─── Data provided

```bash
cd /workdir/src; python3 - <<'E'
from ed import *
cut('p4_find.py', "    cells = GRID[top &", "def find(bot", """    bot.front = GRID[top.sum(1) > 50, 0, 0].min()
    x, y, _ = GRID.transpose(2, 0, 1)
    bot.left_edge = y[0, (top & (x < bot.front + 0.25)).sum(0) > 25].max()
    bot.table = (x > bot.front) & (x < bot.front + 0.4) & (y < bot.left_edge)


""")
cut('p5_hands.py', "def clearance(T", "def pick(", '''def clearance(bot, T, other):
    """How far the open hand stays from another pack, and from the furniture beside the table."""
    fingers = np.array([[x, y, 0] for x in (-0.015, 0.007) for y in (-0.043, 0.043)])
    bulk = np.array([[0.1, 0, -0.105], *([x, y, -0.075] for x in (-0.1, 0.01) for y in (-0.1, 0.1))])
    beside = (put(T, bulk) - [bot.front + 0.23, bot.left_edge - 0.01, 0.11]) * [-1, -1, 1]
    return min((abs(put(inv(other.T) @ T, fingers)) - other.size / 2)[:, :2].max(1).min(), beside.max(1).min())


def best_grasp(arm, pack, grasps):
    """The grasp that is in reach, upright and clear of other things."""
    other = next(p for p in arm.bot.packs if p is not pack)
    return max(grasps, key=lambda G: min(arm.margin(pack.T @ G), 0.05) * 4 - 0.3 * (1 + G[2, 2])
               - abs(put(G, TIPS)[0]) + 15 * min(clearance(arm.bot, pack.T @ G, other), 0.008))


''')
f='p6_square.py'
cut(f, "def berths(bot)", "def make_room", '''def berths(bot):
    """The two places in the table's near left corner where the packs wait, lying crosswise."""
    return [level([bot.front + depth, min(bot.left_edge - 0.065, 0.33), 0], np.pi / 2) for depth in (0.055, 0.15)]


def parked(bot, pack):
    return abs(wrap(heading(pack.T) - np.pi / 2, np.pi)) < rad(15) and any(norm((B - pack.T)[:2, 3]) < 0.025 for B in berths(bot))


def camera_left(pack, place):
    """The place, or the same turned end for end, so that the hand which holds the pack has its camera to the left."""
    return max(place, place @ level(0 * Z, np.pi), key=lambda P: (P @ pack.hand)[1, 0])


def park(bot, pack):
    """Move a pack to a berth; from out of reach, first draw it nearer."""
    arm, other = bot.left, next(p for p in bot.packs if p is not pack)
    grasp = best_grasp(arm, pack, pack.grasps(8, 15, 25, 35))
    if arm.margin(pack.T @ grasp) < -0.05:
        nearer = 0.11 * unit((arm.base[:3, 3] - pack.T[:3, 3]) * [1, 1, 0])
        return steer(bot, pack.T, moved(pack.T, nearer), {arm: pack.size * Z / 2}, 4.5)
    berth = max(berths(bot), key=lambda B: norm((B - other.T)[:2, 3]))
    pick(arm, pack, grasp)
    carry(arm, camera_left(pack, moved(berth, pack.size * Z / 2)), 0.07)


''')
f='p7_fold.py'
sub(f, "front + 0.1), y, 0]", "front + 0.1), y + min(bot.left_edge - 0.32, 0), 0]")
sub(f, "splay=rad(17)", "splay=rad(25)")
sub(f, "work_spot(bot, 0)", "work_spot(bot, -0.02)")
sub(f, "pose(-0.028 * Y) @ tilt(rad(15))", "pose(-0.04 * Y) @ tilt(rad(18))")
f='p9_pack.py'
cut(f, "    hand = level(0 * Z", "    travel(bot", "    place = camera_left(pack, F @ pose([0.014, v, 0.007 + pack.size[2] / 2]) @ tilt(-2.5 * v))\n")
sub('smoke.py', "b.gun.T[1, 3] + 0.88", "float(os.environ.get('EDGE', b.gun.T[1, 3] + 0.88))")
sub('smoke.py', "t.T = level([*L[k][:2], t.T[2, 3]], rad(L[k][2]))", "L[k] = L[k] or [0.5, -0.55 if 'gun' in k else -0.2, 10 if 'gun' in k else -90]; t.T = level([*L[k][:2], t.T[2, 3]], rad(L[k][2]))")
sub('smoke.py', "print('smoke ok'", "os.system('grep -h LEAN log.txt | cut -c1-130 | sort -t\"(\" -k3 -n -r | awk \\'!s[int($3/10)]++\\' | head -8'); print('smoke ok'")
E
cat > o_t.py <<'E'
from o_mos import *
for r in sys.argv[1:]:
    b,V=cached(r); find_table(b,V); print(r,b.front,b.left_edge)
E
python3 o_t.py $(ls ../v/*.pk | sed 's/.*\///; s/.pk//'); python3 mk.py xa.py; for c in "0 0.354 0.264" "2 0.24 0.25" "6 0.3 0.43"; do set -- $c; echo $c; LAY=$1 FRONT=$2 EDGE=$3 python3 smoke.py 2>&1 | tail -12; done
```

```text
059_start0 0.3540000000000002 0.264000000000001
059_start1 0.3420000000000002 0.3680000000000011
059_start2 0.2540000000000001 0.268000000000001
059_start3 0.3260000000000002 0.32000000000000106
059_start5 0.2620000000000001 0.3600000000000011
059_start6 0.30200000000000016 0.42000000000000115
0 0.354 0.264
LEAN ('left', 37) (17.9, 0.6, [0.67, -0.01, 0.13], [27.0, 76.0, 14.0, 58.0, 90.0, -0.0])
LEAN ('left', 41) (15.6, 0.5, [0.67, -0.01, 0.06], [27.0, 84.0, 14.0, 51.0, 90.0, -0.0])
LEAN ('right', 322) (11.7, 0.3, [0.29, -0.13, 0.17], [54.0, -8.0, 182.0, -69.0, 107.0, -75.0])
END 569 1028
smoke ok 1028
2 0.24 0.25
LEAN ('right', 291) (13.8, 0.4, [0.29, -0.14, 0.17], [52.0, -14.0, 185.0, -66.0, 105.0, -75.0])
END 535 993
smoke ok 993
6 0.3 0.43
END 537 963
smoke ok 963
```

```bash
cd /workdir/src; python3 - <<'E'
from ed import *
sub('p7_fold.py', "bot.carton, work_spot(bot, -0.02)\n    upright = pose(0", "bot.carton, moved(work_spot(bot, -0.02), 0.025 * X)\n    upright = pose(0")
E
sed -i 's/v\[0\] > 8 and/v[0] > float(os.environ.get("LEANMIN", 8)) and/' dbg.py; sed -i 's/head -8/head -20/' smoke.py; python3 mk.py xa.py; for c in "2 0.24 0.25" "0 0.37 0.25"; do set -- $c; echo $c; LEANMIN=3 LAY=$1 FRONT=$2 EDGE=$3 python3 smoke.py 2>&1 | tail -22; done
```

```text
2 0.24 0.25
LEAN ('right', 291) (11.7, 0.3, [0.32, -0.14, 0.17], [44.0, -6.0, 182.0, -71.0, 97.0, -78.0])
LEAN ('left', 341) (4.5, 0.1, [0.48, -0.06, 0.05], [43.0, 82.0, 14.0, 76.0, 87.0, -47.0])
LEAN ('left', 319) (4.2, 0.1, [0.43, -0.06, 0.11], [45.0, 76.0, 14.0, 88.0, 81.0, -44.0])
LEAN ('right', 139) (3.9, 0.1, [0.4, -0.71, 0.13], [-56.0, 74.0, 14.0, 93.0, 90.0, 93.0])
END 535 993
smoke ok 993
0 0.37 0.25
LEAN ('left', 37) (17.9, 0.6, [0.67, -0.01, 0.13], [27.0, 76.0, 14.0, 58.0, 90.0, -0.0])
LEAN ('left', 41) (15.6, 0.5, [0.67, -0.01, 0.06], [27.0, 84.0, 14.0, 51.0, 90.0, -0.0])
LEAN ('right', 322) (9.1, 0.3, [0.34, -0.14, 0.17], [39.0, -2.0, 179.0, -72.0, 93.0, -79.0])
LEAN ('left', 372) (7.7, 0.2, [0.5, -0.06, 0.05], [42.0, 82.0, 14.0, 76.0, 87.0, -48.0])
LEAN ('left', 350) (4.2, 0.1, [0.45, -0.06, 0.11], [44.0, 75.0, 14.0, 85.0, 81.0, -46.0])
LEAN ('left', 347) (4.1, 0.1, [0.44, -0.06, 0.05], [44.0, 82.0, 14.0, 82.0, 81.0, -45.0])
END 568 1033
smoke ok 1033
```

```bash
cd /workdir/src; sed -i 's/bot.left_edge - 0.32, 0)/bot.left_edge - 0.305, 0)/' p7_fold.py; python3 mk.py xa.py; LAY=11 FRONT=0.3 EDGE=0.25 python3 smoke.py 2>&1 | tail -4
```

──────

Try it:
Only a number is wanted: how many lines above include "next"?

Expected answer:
2